Tuesday, September 21, 2010

For Fallin, A Western Whistle-Stop Tour

In a throwback to a by-gone day and old-school politics, the Mary Fallin for governor campaign leased a two-car passenger train with a caboose dubbed the “Washita Princess” adorned with American flags and red-white-and-blue banners and whistle-stopped its way through a part of western Okahoma on Monday.

“We have a great appreciation for the values that Oklahoma brings, especially in rural communities,” the Republican nominee said from the back of the caboose outside the Wheeler Brothers Grain Company in Thomas.

“We’re going to make government work for you, not you work for the government.”

Fallin also made stops in Clinton, Cordell and Hobart.

About 100 Fallin supporters and volunteers packed into the slow moving Farmrail train, which meandered across the open prairie of western Oklahoma on tracks usually reserved for freight trains carrying wheat, gypsum, fertilizer and oil drilling equipment.

“This may be the last whistle-stop train tour you see in Oklahoma,” said University of Oklahoma political science professor Keith Gaddie, who rode the train. “No one rides trains anymore. The modern whistle-stop tour is the tarmac.”

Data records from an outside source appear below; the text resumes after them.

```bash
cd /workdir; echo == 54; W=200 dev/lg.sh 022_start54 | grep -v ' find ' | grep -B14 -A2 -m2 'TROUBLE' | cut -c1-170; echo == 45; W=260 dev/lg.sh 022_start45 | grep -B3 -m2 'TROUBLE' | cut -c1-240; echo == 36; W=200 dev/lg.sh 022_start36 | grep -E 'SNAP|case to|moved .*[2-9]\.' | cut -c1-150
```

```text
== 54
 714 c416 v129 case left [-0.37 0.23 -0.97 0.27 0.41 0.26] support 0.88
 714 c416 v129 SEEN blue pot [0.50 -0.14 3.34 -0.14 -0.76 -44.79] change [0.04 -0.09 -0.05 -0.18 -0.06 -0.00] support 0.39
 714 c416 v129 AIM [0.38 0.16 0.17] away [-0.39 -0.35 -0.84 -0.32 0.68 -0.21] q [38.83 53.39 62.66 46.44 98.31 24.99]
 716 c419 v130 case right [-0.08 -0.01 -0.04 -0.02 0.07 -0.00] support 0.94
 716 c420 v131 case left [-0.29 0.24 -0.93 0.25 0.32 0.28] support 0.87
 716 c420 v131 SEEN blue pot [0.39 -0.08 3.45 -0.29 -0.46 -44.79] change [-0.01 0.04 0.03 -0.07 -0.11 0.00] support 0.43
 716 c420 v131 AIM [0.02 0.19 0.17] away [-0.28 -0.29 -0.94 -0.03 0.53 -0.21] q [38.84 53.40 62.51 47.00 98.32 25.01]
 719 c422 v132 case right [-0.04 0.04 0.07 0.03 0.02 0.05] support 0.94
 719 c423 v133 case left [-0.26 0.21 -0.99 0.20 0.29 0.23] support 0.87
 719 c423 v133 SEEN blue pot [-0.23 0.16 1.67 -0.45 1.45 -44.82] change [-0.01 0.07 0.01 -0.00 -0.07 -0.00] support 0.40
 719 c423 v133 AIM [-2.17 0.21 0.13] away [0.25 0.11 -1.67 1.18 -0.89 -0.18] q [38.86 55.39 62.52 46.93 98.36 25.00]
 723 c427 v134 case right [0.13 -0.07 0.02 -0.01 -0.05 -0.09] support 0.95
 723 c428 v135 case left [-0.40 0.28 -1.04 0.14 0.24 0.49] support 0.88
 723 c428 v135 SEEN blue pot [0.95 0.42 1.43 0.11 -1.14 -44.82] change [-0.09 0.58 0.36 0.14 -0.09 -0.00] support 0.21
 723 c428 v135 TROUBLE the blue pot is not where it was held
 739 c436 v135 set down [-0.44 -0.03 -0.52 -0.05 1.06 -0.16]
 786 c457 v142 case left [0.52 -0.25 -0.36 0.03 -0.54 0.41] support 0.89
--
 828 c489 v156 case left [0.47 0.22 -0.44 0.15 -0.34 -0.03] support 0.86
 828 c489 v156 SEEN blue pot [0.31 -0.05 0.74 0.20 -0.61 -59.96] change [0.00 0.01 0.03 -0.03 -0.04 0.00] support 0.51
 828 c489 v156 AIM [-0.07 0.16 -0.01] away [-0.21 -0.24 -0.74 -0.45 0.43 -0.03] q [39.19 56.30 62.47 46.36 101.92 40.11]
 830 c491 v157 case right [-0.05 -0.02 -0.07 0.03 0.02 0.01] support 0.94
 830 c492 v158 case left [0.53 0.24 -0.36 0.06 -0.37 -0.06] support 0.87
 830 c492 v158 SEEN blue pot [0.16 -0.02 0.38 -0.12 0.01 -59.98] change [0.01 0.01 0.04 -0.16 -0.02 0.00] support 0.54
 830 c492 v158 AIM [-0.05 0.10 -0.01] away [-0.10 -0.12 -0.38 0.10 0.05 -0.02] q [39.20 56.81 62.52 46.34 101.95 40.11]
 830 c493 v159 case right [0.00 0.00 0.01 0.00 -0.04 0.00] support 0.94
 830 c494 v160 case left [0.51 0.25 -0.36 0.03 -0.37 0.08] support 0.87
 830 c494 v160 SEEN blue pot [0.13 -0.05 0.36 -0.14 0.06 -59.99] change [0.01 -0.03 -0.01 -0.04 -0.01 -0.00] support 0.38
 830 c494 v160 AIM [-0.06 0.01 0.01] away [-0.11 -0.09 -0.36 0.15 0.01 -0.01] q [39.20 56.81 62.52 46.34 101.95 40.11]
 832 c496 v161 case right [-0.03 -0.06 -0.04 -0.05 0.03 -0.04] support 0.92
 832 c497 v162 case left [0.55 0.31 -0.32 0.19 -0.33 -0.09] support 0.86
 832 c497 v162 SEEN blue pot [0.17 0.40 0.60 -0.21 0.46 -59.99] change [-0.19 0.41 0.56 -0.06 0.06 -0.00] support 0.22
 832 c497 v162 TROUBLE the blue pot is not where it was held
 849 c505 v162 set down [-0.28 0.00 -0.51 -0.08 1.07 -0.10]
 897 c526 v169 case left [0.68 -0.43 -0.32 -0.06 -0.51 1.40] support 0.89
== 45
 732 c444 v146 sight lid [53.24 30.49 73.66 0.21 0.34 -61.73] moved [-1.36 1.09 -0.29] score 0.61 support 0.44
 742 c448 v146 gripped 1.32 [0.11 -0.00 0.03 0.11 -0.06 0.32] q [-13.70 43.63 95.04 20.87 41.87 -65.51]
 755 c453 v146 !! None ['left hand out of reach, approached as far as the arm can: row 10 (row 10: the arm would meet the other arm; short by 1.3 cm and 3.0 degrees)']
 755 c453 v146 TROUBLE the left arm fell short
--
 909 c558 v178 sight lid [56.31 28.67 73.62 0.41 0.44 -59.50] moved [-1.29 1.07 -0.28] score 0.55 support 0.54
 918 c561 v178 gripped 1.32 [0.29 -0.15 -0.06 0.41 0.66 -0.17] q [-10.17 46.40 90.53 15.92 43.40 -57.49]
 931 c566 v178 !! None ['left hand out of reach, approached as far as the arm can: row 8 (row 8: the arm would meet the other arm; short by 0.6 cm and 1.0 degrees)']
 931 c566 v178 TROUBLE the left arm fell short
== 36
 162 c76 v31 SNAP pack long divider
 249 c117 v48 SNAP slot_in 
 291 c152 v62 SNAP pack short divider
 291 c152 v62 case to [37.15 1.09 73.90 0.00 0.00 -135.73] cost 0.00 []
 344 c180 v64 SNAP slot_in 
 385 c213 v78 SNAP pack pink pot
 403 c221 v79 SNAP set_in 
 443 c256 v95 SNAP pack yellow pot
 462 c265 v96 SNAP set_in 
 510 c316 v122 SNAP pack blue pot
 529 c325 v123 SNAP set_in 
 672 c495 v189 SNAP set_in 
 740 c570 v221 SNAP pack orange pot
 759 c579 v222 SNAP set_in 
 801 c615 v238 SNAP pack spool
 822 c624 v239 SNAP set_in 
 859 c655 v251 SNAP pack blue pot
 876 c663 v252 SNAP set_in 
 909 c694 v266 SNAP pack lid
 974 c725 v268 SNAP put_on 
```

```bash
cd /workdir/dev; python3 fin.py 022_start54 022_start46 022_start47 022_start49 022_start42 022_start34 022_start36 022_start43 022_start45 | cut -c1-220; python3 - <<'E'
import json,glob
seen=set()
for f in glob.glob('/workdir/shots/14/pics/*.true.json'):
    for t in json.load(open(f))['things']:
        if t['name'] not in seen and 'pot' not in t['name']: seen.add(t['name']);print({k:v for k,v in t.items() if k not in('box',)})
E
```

Fallin addressed supporters at the Route 66 Museum in Clinton, ending each stump speech with her tag line: “Nobody will work harder for Oklahoma, nobody.”

In Cordell, where Fallin delivered her speech from the Washita County Courthouse steps, her message of creating a business friendly environment with lower taxes and changes to the workers’ compensation system resonated with 68-year-old municipal worker Lydia Hall. “We’re losing a lot of jobs out here,” Hall said. “A lot of the young people who leave our community don’t come back.”

Fallin ended the daylong train trip in Hobart and attended a fundraiser in Frederick.